WASHINGTON: U.S. employers maintained a solid pace of hiring for a second straight month in March, further evidence of resilience in an economy that had been held back by a brutally cold winter.
Nonfarm payrolls increased by 192,000 jobs last month after rising 197,000 in February, the Labor Department said Friday. The unemployment rate held at 6.7 percent, a tick above January’s five-year low, as Americans flooded the labor market.
“This is a nice number, one of those Goldilocks numbers that is decent but not so good that it gets fears going about interest rates or the economy growing too quickly,” said Peter Tuz, president of Chase Investment Counsel in Charlottesville, Virginia.
U.S. stock index futures extended gains and yields on U.S. Treasury debt fell after the jobs data.
The dollar slipped against a number of currencies.
The smaller survey of households from which the unemployment rate is derived showed a surge in employment. That jump was met by a rise in the number of people entering the labor force, a show of confidence in the jobs market.
The labor force participation rate, or the proportion of working-age Americans who have a job or are looking for one rose to a six-month high of 63.2 percent from 63 percent in February.

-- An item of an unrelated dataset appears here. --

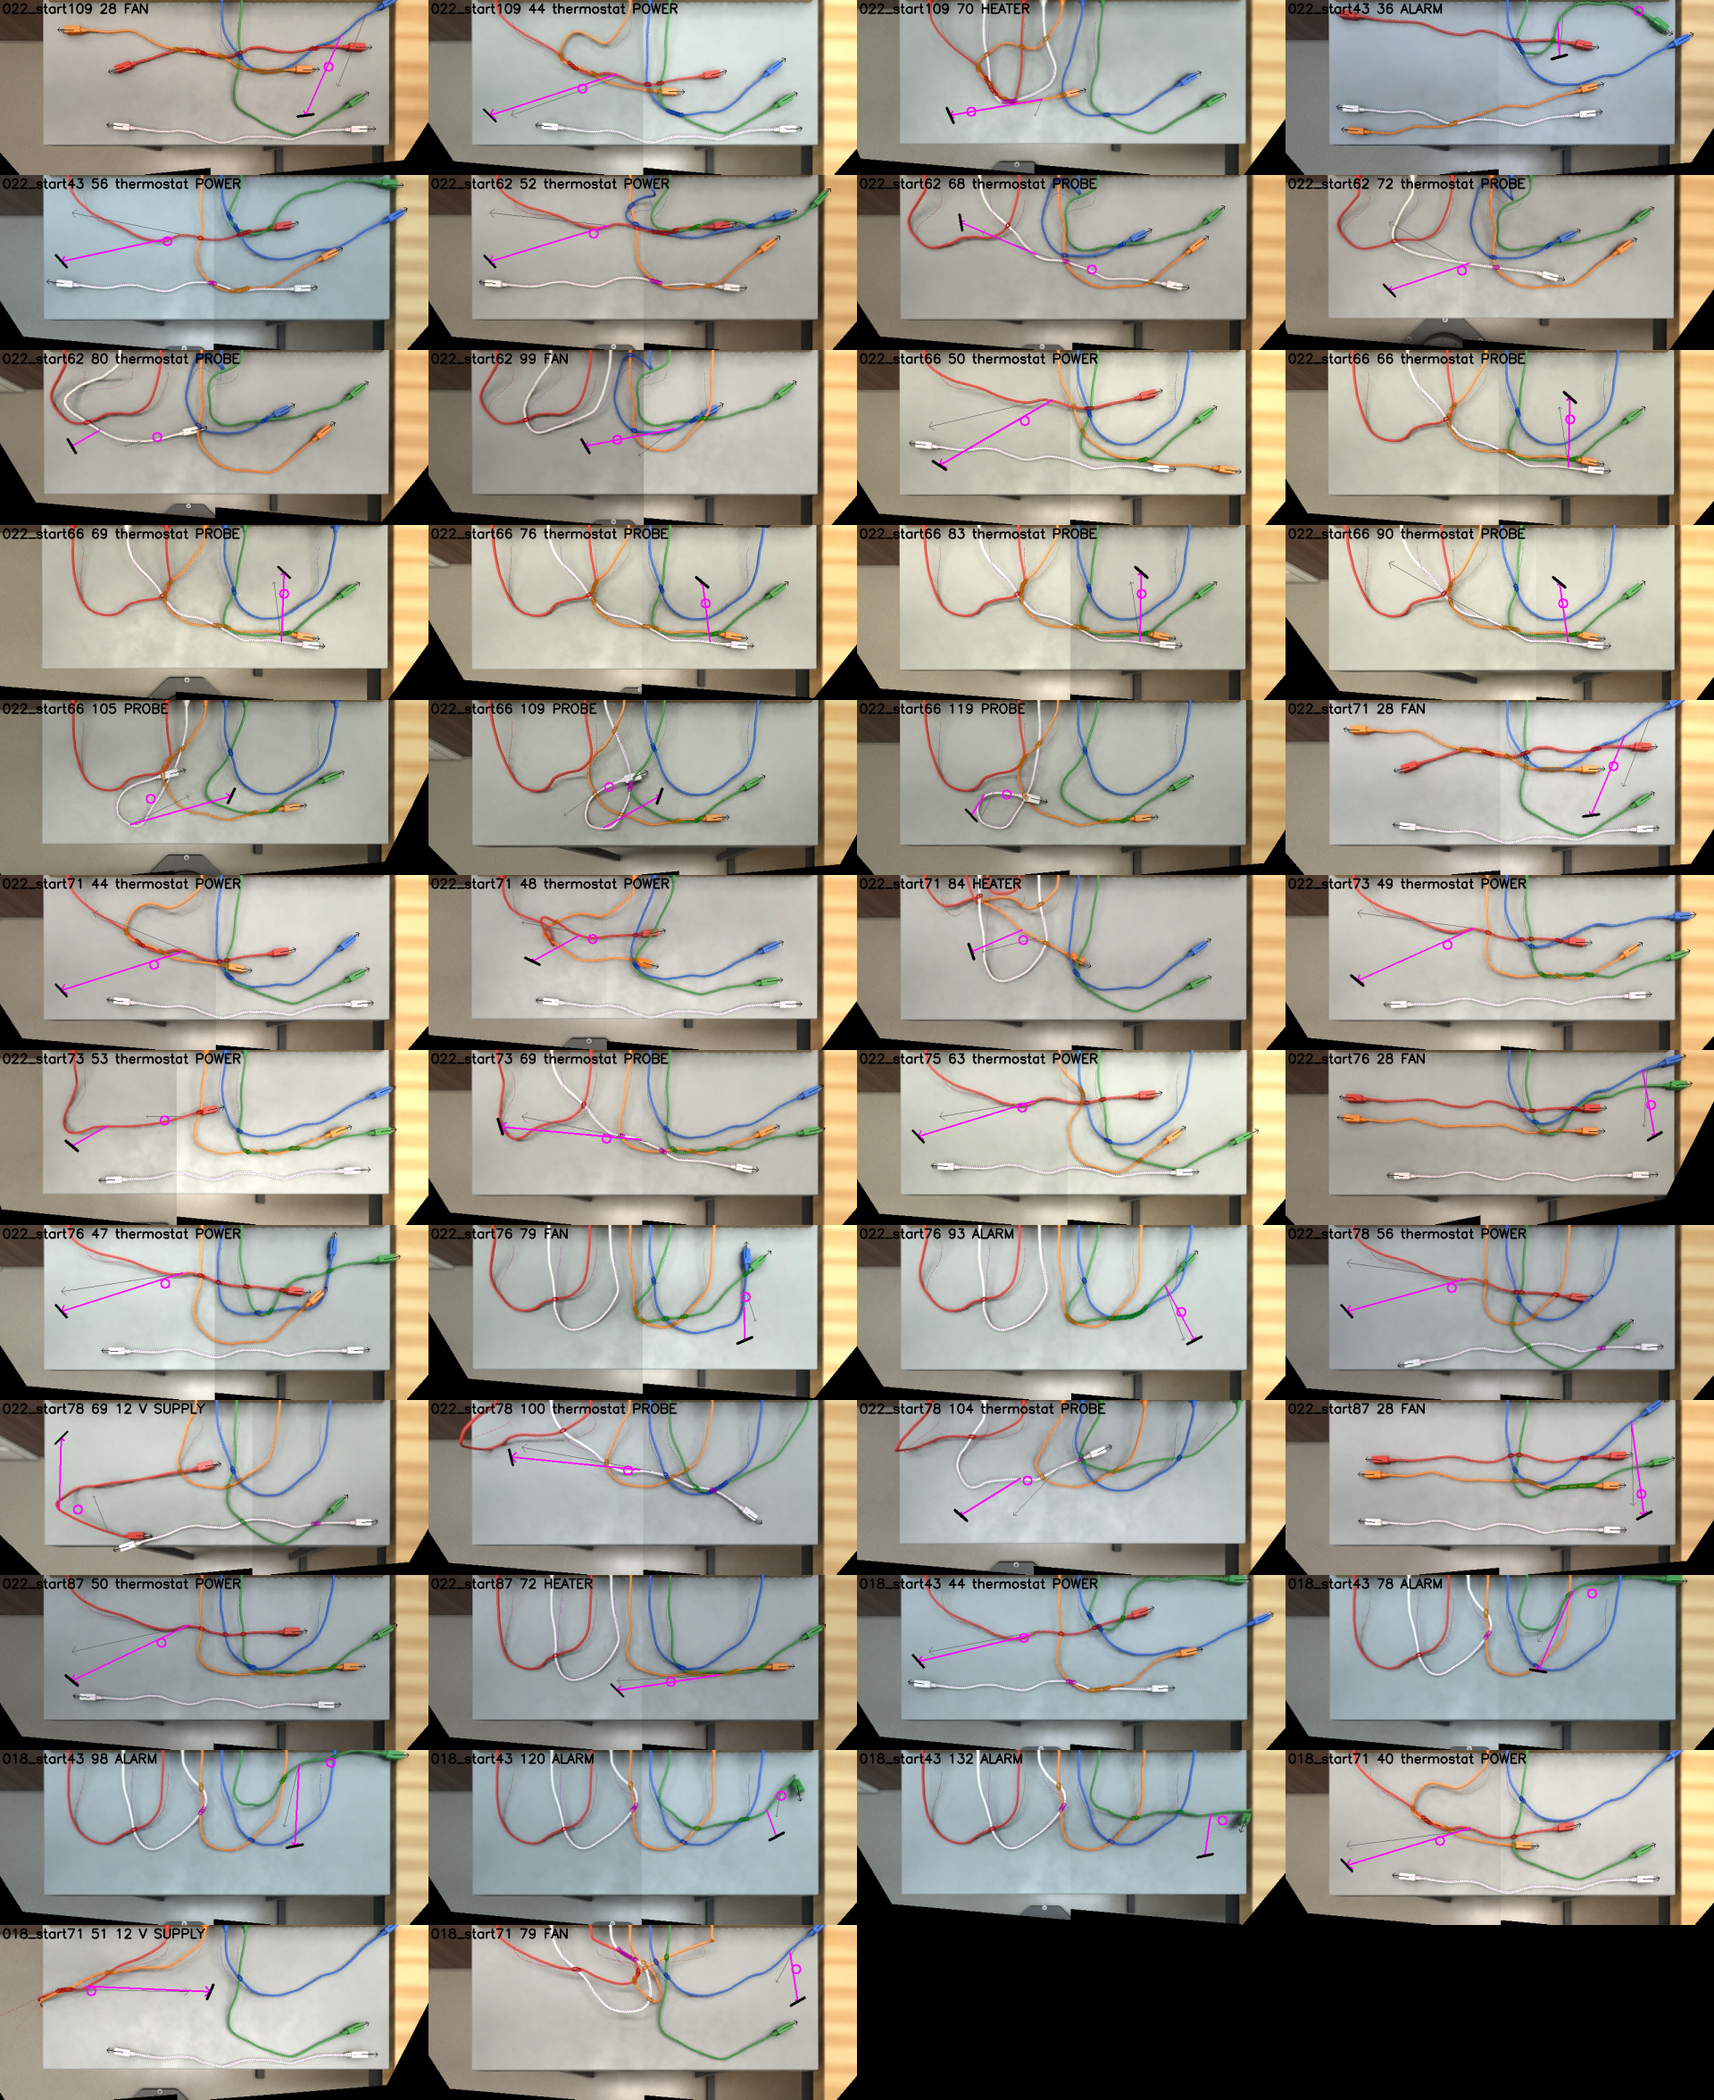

The percentage of working-age Americans with a job, a broad gauge of labor market health, increased to 58.9 percent last month, the highest level since the summer of 2009.
In further bullish signs for the economy, the length of the workweek increased to 34.5 hours from an average of 34.2 hours in February. The payrolls count for January and February was revised to show 37,000 more job created during those months than previously reported.
Economists polled by Reuters had expected employment to increase 200,000 last month and the unemployment rate to fall one-tenth of a percentage point.
“They’re good. You’re quibbling over a pretty small differential. It looks like the party goes on,” said Rick Meckler, president of Liberty View Capital Management in Jersey City, New Jersey.
An unusually cold and snowy winter slammed the economy at the end of 2013 and the beginning of this year. Growth was further undercut by efforts by businesses to trim bloated inventories, the expiration of benefits for the long-term unemployed and cuts to food stamps.
But data ranging from manufacturing and services sector activity to automobile sales have signaled strength in the economy as the first quarter ended.
The steady pace of job gains should allow the Federal Reserve to continue scaling back its monetary stimulus and keep overnight interest rates near zero for a while.
Fed Chair Janet Yellen has argued the central bank needs to maintain a highly accommodative monetary policy for some time to eliminate slack in the labor market.
The private sector accounted for all the employment gains in March, with the government sector adding no jobs. The private sector has now recouped all the jobs lost during the recent recession.
Manufacturing payrolls fell 1,000, breaking seven months of gains. Factory job growth has been slowing since surging in November. But with auto sales accelerating sharply in March, hiring could rebound in the months ahead.